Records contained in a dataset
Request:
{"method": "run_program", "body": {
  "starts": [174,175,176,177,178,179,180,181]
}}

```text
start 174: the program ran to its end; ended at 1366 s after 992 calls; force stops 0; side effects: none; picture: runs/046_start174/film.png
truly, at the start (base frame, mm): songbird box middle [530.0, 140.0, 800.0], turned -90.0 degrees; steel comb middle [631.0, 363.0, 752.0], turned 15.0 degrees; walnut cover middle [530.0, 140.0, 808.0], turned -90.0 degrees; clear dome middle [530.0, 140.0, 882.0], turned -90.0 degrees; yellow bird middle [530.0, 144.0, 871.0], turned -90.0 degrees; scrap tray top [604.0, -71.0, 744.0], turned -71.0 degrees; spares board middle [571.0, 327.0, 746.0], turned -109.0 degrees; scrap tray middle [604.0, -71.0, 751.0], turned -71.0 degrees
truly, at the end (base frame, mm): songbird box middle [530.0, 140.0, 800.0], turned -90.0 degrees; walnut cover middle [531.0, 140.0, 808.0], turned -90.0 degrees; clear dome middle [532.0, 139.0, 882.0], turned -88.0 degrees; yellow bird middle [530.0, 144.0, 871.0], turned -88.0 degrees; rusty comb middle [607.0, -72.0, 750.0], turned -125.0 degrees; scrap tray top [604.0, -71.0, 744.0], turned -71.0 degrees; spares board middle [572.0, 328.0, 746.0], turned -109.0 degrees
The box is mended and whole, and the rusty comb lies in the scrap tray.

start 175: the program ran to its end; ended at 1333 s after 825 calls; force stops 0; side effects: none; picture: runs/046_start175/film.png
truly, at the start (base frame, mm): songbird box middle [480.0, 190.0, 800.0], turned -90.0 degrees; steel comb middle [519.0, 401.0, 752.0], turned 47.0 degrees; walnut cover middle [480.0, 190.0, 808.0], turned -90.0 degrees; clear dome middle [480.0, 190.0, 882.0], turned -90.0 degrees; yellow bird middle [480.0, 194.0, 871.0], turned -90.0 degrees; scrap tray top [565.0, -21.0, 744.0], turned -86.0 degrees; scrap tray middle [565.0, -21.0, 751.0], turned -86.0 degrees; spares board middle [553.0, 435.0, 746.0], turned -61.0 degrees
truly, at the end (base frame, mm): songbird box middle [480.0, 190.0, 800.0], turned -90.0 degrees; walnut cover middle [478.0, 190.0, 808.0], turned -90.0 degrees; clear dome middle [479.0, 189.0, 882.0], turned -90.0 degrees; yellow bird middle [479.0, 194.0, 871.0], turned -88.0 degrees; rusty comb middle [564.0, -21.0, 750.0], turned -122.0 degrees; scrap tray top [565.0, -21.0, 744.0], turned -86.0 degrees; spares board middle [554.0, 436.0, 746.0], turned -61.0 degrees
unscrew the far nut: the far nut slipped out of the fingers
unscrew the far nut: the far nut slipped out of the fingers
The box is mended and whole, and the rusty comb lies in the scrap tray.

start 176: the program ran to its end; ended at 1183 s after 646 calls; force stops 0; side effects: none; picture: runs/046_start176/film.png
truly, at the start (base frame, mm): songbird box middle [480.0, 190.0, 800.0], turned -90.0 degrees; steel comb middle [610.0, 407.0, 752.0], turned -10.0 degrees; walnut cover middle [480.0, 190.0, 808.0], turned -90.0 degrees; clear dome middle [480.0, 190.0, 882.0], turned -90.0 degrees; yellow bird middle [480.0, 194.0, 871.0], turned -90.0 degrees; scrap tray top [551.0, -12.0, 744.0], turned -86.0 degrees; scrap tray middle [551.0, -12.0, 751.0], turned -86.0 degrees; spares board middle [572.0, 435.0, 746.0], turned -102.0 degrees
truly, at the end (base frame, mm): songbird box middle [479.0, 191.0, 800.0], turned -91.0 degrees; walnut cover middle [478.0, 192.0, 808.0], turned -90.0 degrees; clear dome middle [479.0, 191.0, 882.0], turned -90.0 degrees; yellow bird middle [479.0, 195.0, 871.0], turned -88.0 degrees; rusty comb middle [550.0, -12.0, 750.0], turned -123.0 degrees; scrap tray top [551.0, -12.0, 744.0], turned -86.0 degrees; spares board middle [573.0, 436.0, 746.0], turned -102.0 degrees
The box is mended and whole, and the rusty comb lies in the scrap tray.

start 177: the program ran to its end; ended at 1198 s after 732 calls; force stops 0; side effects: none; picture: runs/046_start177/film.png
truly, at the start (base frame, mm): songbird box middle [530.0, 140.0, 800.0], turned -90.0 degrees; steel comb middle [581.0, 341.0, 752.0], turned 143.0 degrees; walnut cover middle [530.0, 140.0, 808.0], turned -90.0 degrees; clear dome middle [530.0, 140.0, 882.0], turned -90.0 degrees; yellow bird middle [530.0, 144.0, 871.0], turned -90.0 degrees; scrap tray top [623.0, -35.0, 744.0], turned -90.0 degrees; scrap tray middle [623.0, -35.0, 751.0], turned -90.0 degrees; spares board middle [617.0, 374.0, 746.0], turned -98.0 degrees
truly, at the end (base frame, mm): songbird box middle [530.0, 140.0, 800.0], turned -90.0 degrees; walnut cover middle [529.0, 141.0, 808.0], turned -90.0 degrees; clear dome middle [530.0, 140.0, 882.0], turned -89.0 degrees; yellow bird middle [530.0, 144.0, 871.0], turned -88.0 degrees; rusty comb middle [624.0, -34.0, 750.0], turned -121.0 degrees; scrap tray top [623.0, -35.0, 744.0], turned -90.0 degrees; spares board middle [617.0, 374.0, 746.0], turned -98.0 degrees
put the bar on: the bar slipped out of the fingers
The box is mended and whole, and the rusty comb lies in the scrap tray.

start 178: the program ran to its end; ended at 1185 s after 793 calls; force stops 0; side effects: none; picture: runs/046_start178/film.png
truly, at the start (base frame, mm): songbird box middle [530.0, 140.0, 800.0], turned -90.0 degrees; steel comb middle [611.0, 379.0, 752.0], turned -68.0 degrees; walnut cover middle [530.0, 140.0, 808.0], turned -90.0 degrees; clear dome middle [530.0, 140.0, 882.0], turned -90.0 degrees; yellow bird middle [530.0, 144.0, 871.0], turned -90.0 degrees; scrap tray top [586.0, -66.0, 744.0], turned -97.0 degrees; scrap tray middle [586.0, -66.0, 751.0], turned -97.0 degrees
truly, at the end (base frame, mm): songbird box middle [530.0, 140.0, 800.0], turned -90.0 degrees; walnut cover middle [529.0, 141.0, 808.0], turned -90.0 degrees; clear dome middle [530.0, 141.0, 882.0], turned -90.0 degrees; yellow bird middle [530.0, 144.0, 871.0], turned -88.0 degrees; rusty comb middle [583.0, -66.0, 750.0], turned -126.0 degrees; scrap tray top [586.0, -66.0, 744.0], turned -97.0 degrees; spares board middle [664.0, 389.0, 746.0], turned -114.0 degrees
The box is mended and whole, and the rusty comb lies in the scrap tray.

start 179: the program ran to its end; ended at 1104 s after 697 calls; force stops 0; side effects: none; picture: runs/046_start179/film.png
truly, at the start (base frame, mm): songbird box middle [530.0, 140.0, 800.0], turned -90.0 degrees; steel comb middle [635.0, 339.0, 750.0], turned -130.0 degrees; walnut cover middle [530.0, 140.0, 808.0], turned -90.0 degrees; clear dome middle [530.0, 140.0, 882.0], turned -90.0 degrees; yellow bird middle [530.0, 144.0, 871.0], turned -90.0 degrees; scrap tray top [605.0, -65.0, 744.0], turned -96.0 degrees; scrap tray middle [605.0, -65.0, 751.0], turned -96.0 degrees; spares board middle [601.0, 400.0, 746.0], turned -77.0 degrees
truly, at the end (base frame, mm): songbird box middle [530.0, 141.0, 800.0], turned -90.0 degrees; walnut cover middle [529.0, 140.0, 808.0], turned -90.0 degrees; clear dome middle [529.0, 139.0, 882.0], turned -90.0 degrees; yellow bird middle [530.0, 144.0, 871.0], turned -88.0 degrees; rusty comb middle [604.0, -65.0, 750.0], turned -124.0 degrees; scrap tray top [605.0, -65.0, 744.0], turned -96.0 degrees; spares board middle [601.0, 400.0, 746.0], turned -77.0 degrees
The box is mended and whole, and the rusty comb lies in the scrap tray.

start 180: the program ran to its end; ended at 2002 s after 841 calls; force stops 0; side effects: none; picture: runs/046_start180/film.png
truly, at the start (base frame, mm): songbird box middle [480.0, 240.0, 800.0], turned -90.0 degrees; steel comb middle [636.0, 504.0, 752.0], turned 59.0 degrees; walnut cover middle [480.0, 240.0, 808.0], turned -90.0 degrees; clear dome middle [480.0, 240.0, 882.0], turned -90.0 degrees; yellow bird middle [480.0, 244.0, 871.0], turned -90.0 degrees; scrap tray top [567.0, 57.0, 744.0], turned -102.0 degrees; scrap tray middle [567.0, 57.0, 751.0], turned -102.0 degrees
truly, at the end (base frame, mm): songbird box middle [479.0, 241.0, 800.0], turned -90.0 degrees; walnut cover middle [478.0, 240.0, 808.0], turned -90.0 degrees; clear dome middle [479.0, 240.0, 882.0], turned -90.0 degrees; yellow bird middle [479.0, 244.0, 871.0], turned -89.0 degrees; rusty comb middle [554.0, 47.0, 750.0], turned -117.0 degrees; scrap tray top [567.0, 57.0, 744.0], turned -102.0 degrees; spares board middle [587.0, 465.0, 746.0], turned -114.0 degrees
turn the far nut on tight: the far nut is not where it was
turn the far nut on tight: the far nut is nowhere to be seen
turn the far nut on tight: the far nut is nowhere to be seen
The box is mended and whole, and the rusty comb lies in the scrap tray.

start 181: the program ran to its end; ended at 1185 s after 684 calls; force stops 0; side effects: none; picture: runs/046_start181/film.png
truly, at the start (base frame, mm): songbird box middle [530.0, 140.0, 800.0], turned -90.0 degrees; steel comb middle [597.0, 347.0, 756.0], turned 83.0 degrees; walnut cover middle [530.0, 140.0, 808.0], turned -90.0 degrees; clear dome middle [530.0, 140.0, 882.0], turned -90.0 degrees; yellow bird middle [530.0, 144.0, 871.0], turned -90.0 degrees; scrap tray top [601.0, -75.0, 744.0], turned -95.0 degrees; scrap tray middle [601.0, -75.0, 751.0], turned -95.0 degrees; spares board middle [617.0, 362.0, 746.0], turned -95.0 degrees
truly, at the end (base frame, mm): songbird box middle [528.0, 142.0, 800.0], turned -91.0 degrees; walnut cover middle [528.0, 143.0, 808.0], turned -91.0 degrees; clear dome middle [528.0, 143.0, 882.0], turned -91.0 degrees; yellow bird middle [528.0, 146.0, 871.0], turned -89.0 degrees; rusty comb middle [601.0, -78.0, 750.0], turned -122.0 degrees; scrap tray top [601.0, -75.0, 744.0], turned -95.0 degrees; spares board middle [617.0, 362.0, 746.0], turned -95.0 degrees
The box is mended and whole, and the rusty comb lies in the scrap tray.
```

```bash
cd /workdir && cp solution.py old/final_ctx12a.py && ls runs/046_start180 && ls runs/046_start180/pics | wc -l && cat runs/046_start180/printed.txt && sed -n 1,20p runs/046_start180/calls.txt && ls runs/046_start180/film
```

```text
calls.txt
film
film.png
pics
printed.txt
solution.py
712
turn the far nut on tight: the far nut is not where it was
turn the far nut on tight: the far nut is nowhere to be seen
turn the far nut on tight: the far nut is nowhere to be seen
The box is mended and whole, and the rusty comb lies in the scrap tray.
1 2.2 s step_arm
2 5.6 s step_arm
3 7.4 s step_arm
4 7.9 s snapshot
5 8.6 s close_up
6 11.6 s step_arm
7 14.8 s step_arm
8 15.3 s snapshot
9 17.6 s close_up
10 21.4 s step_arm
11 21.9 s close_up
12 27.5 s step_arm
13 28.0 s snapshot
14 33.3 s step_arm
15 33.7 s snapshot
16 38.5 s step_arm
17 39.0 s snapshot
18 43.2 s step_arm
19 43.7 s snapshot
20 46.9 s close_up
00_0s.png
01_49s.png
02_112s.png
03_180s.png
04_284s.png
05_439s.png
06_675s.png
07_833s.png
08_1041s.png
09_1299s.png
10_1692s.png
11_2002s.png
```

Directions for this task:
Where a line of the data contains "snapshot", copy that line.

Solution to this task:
4 7.9 s snapshot
8 15.3 s snapshot
13 28.0 s snapshot
15 33.7 s snapshot
17 39.0 s snapshot
19 43.7 s snapshot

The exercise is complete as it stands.